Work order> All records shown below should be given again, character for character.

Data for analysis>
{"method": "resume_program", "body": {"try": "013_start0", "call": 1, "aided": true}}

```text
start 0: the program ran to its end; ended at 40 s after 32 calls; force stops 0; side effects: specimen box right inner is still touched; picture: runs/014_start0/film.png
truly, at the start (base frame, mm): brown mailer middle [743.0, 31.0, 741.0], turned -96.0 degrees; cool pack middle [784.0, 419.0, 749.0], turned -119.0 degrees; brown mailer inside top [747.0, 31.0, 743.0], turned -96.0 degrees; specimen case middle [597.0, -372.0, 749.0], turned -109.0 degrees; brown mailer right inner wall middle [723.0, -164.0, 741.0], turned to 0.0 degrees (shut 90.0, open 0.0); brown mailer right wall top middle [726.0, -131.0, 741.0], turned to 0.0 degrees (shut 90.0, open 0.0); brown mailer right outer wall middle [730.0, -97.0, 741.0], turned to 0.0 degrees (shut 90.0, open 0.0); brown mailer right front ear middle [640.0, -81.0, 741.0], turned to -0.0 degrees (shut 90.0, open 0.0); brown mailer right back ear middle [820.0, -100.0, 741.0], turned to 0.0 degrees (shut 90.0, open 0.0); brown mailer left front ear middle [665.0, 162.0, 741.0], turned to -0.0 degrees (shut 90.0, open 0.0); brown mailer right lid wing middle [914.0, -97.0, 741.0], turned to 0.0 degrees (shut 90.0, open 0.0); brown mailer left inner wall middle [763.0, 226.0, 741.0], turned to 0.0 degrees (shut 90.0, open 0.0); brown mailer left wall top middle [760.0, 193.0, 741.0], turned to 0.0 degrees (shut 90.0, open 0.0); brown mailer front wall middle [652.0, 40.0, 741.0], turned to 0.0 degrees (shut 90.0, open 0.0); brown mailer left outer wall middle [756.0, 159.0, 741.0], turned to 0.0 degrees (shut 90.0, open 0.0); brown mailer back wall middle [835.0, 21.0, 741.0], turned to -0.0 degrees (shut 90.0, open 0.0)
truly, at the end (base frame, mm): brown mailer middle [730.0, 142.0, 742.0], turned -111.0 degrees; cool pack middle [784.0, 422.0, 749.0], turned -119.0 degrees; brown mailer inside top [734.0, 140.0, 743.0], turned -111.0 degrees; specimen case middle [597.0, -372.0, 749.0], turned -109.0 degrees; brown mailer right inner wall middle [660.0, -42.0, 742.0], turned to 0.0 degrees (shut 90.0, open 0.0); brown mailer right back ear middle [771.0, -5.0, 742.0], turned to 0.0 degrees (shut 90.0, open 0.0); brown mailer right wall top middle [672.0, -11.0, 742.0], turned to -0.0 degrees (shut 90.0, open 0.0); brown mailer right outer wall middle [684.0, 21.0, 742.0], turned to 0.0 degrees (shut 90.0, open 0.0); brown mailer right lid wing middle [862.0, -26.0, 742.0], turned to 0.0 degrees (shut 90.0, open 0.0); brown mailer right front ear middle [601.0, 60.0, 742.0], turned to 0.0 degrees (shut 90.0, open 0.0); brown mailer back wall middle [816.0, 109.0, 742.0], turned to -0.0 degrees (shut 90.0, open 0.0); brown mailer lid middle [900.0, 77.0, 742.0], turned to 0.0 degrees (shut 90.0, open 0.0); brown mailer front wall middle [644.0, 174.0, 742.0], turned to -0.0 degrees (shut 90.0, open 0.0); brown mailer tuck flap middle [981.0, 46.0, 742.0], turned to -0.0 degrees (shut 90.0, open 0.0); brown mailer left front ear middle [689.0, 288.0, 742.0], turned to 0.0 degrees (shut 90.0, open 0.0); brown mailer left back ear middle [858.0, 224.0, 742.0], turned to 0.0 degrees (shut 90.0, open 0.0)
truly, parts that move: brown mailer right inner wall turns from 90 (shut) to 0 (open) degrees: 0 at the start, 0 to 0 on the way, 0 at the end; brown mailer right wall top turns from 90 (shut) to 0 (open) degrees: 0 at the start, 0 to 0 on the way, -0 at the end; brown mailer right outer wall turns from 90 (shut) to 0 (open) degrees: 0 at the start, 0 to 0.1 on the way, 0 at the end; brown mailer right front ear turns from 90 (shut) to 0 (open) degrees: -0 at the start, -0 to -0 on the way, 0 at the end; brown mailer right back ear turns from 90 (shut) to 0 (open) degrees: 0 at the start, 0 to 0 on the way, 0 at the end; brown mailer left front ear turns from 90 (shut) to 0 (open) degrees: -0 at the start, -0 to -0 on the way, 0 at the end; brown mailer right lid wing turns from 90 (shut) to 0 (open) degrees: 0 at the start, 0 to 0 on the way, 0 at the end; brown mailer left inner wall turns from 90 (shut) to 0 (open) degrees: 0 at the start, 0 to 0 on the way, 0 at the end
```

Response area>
{"method": "resume_program", "body": {"try": "013_start0", "call": 1, "aided": true}}

```text
start 0: the program ran to its end; ended at 40 s after 32 calls; force stops 0; side effects: specimen box right inner is still touched; picture: runs/014_start0/film.png
truly, at the start (base frame, mm): brown mailer middle [743.0, 31.0, 741.0], turned -96.0 degrees; cool pack middle [784.0, 419.0, 749.0], turned -119.0 degrees; brown mailer inside top [747.0, 31.0, 743.0], turned -96.0 degrees; specimen case middle [597.0, -372.0, 749.0], turned -109.0 degrees; brown mailer right inner wall middle [723.0, -164.0, 741.0], turned to 0.0 degrees (shut 90.0, open 0.0); brown mailer right wall top middle [726.0, -131.0, 741.0], turned to 0.0 degrees (shut 90.0, open 0.0); brown mailer right outer wall middle [730.0, -97.0, 741.0], turned to 0.0 degrees (shut 90.0, open 0.0); brown mailer right front ear middle [640.0, -81.0, 741.0], turned to -0.0 degrees (shut 90.0, open 0.0); brown mailer right back ear middle [820.0, -100.0, 741.0], turned to 0.0 degrees (shut 90.0, open 0.0); brown mailer left front ear middle [665.0, 162.0, 741.0], turned to -0.0 degrees (shut 90.0, open 0.0); brown mailer right lid wing middle [914.0, -97.0, 741.0], turned to 0.0 degrees (shut 90.0, open 0.0); brown mailer left inner wall middle [763.0, 226.0, 741.0], turned to 0.0 degrees (shut 90.0, open 0.0); brown mailer left wall top middle [760.0, 193.0, 741.0], turned to 0.0 degrees (shut 90.0, open 0.0); brown mailer front wall middle [652.0, 40.0, 741.0], turned to 0.0 degrees (shut 90.0, open 0.0); brown mailer left outer wall middle [756.0, 159.0, 741.0], turned to 0.0 degrees (shut 90.0, open 0.0); brown mailer back wall middle [835.0, 21.0, 741.0], turned to -0.0 degrees (shut 90.0, open 0.0)
truly, at the end (base frame, mm): brown mailer middle [730.0, 142.0, 742.0], turned -111.0 degrees; cool pack middle [784.0, 422.0, 749.0], turned -119.0 degrees; brown mailer inside top [734.0, 140.0, 743.0], turned -111.0 degrees; specimen case middle [597.0, -372.0, 749.0], turned -109.0 degrees; brown mailer right inner wall middle [660.0, -42.0, 742.0], turned to 0.0 degrees (shut 90.0, open 0.0); brown mailer right back ear middle [771.0, -5.0, 742.0], turned to 0.0 degrees (shut 90.0, open 0.0); brown mailer right wall top middle [672.0, -11.0, 742.0], turned to -0.0 degrees (shut 90.0, open 0.0); brown mailer right outer wall middle [684.0, 21.0, 742.0], turned to 0.0 degrees (shut 90.0, open 0.0); brown mailer right lid wing middle [862.0, -26.0, 742.0], turned to 0.0 degrees (shut 90.0, open 0.0); brown mailer right front ear middle [601.0, 60.0, 742.0], turned to 0.0 degrees (shut 90.0, open 0.0); brown mailer back wall middle [816.0, 109.0, 742.0], turned to -0.0 degrees (shut 90.0, open 0.0); brown mailer lid middle [900.0, 77.0, 742.0], turned to 0.0 degrees (shut 90.0, open 0.0); brown mailer front wall middle [644.0, 174.0, 742.0], turned to -0.0 degrees (shut 90.0, open 0.0); brown mailer tuck flap middle [981.0, 46.0, 742.0], turned to -0.0 degrees (shut 90.0, open 0.0); brown mailer left front ear middle [689.0, 288.0, 742.0], turned to 0.0 degrees (shut 90.0, open 0.0); brown mailer left back ear middle [858.0, 224.0, 742.0], turned to 0.0 degrees (shut 90.0, open 0.0)
truly, parts that move: brown mailer right inner wall turns from 90 (shut) to 0 (open) degrees: 0 at the start, 0 to 0 on the way, 0 at the end; brown mailer right wall top turns from 90 (shut) to 0 (open) degrees: 0 at the start, 0 to 0 on the way, -0 at the end; brown mailer right outer wall turns from 90 (shut) to 0 (open) degrees: 0 at the start, 0 to 0.1 on the way, 0 at the end; brown mailer right front ear turns from 90 (shut) to 0 (open) degrees: -0 at the start, -0 to -0 on the way, 0 at the end; brown mailer right back ear turns from 90 (shut) to 0 (open) degrees: 0 at the start, 0 to 0 on the way, 0 at the end; brown mailer left front ear turns from 90 (shut) to 0 (open) degrees: -0 at the start, -0 to -0 on the way, 0 at the end; brown mailer right lid wing turns from 90 (shut) to 0 (open) degrees: 0 at the start, 0 to 0 on the way, 0 at the end; brown mailer left inner wall turns from 90 (shut) to 0 (open) degrees: 0 at the start, 0 to 0 on the way, 0 at the end
```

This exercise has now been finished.